1. Перед нами самая обычная ХРУЩЕВКА на Лабораторном проспекте. Из подъезда выходит, пошатываясь, «чудик» в алкоголичке и растянутых трениках. Судя по возрасту, мог расти с Виктором, но никто никого не признает. Двор зарос бурьяном. На веревке висит белье. Время здесь словно остановилось.

***
– В этом доме, в этом дворе прошло мое детство. Здесь были первый друг, первая влюбленность. Здесь я нашел свой первый рубль. Шел и увидел во льду бумажку. Мне хватило сообразительности вырубить лед большим куском и дома положить его на батарею. Мама пришла домой: «Ой, батарея бежит». «Нет, – говорю, – не батарея бежит, это рубль оттаял». Здесь, стоя на балконе третьего этажа, мама в один день узнала, что я курю и ругаюсь матом. Хотя мат был в порядке вещей – на нем не ругались, на нем разговаривали. Интеллигенты в этом рабочем районе были наперечет. Увидев человека с портфелем, понимали – это или начальник или пришел свататься к кому-то.

***
– Тогда люди не закрывали двери на замок, а если закрывали, то ключ лежал под ковриком. В праздники во дворе ставили общие столы. Вся жизнь соседей была перед глазами. Все знали, кого обидели, какую женщину бьет муж, жалели ее. Если у кого-то случалось горе, дверь не закрывалась: «Ну, ты держись!»

***
– К моей маме все время приходила жена соседа-татарина жаловаться, что у них 12 девочек, и пока не появится мальчик, так и будет рожать. И когда наконец это случилось, она была так счастлива, помню, принесла нам сладости.

На первом этаже жил дядя Петя. Он никогда не застегивал ширинку. И самое забавное, когда он выходил во двор со своим псом Джеком, мы, маленькие, смеялись, показывали на них пальцем, потому что у Джека тоже все время торчала «красная пипирка»… Все ходили в общую баню неподалеку, которую называли цыганской, потому что рядом был цыганский табор…

А на втором этаже, помню, жил человек, который занимался расстрелами в «Крестах». И когда по воскресеньям он с женой выходил во двор, народ замолкал – все ощущали исходящий от него страх. Потом, работая водителем, я дважды заезжал в «Кресты» и в третий раз попал туда как судья КВН – я все время думал: только бы сюда не попасть. Очень страшно. Хотя местных тюрьма не пугала, многие из них там побывали, а возвращаясь домой, пели блатные песни, рассказывали всякие романтические истории.

***
– Драки возникали часто. Бывали и между районами. Меня засылали получить первый удар, чтобы кровь пошла из носа. После чего большие начинали: «Ты кого тронул?! Ты нашего тронул!» Я  видел, как мелькали финки, видел скальпели или обточенные монеты, которыми резали сумки. Застал и «беспредельщиков», которые у кинотеатра «Ладога» подкарауливали какую-нибудь парочку, приставали к девочке, парня били. Мы ловили этих козлов, лупили их…

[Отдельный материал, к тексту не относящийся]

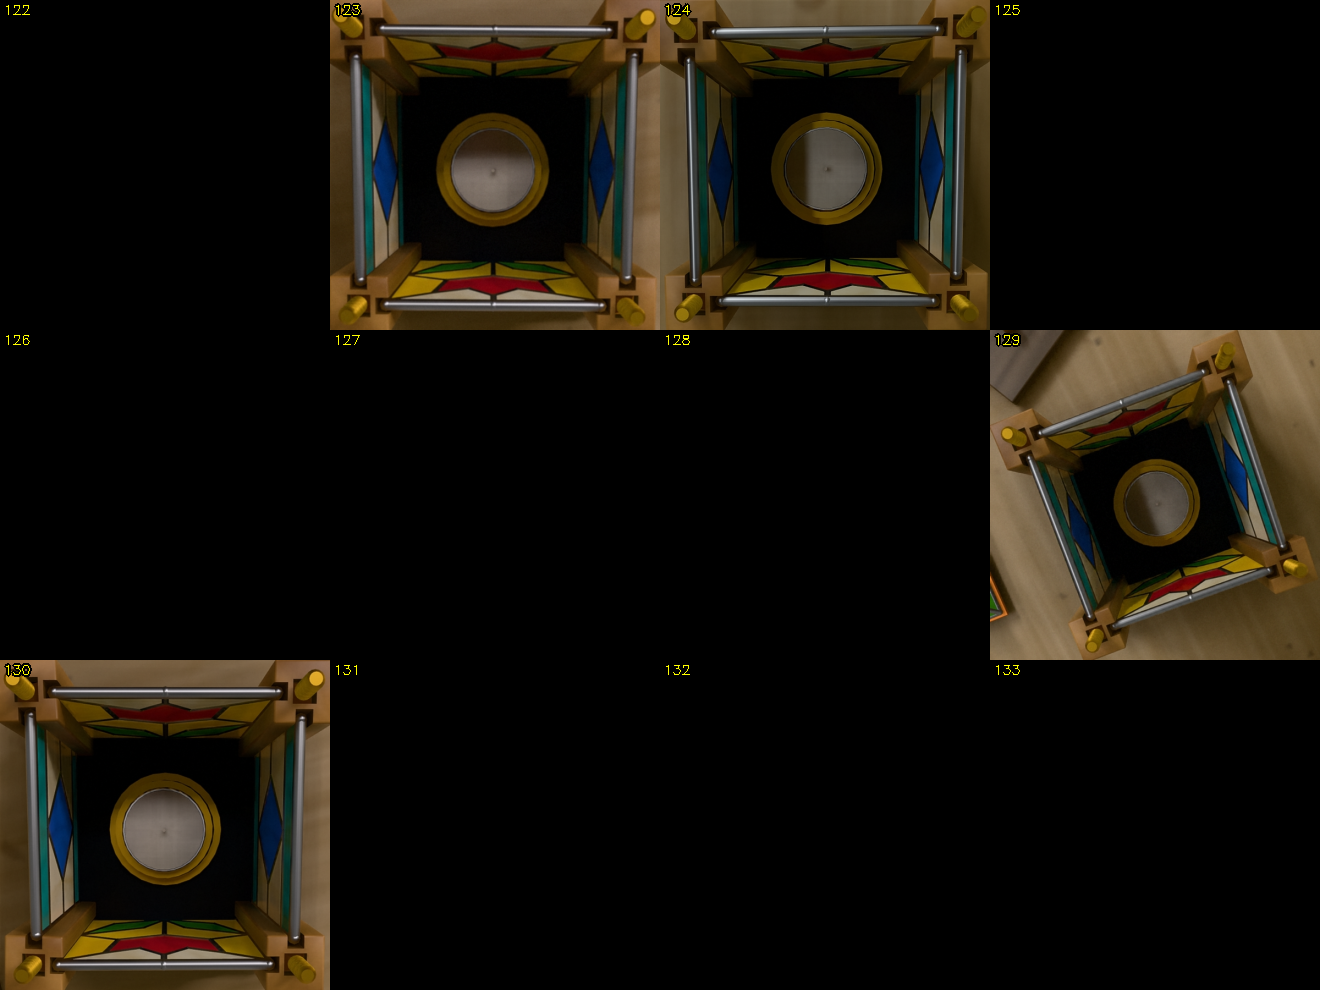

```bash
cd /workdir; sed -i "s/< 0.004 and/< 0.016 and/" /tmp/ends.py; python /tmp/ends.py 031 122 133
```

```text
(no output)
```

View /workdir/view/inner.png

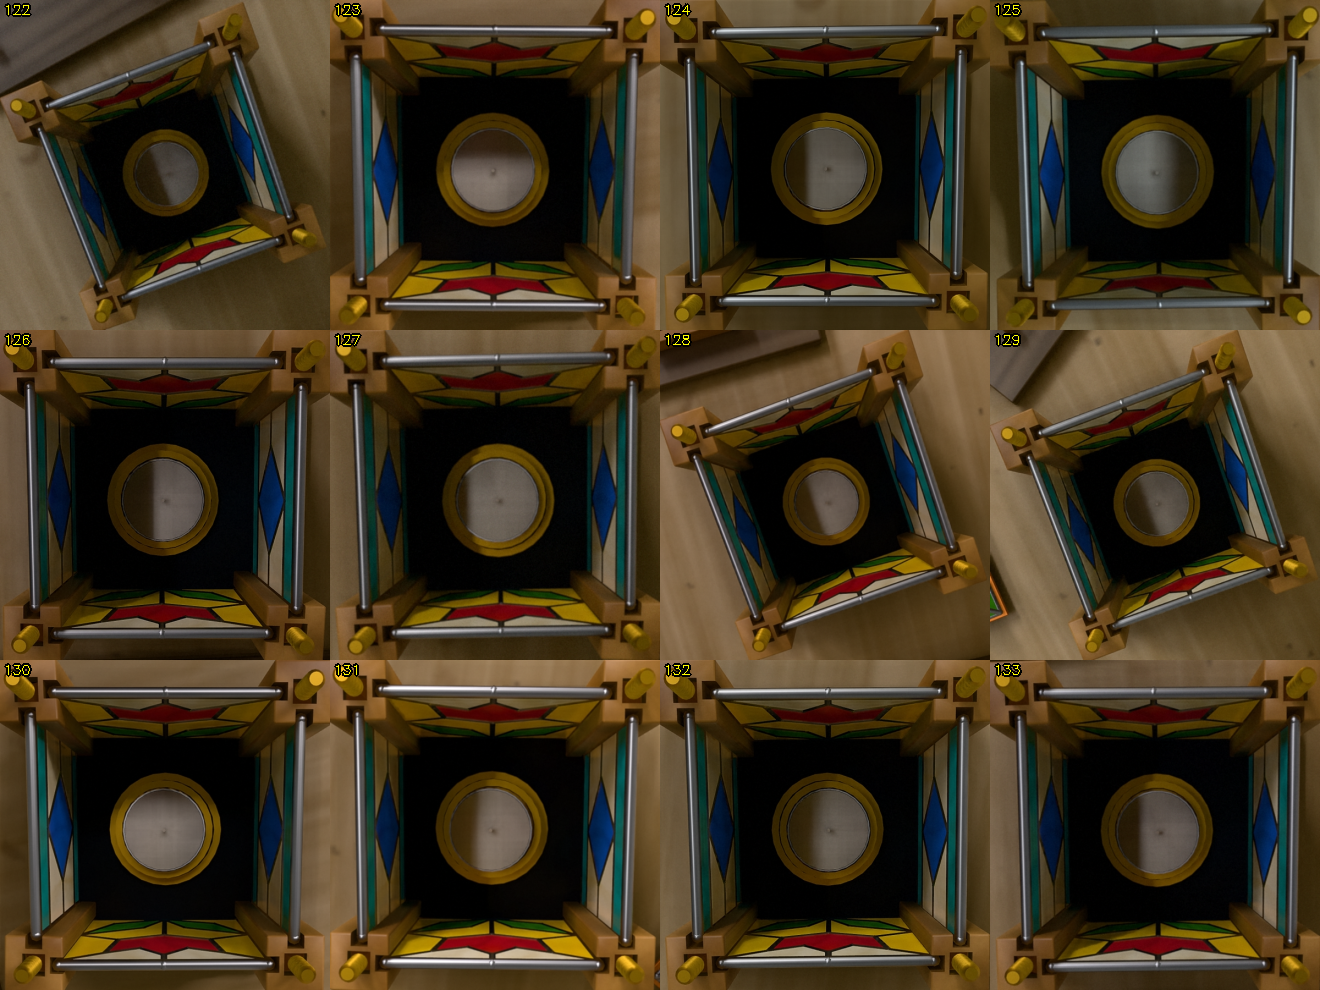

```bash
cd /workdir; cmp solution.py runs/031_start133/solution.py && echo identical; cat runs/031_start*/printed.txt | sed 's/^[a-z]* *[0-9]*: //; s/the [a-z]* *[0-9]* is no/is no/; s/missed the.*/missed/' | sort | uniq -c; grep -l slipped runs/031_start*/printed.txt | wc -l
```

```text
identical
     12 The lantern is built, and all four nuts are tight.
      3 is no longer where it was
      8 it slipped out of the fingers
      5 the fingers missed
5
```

2. По легенде, в здание ШКОЛЫ, в которой год проучился маленький Витя Бычков, первый кирпич заложил Киров. Но Вите Бычкову было не до убитого когда-то главы Ленинграда.

***
– Я помню эту школу по чулкам с лифчиком – это был единственный год, когда я их носил. Позор и ужас для нормального мужчины. Помню репейники – они хорошо приставали к школьной форме, поэтому ее хватало ненадолго, буквально на несколько месяцев. И по первой оценке, которую я получил – кол по русскому языку. Учила нас девушка из Минска, она говорила с говором, и я как слышал, так и записывал за ней. А в итоге – кол. После этого у меня к учебе сердце уже не лежало.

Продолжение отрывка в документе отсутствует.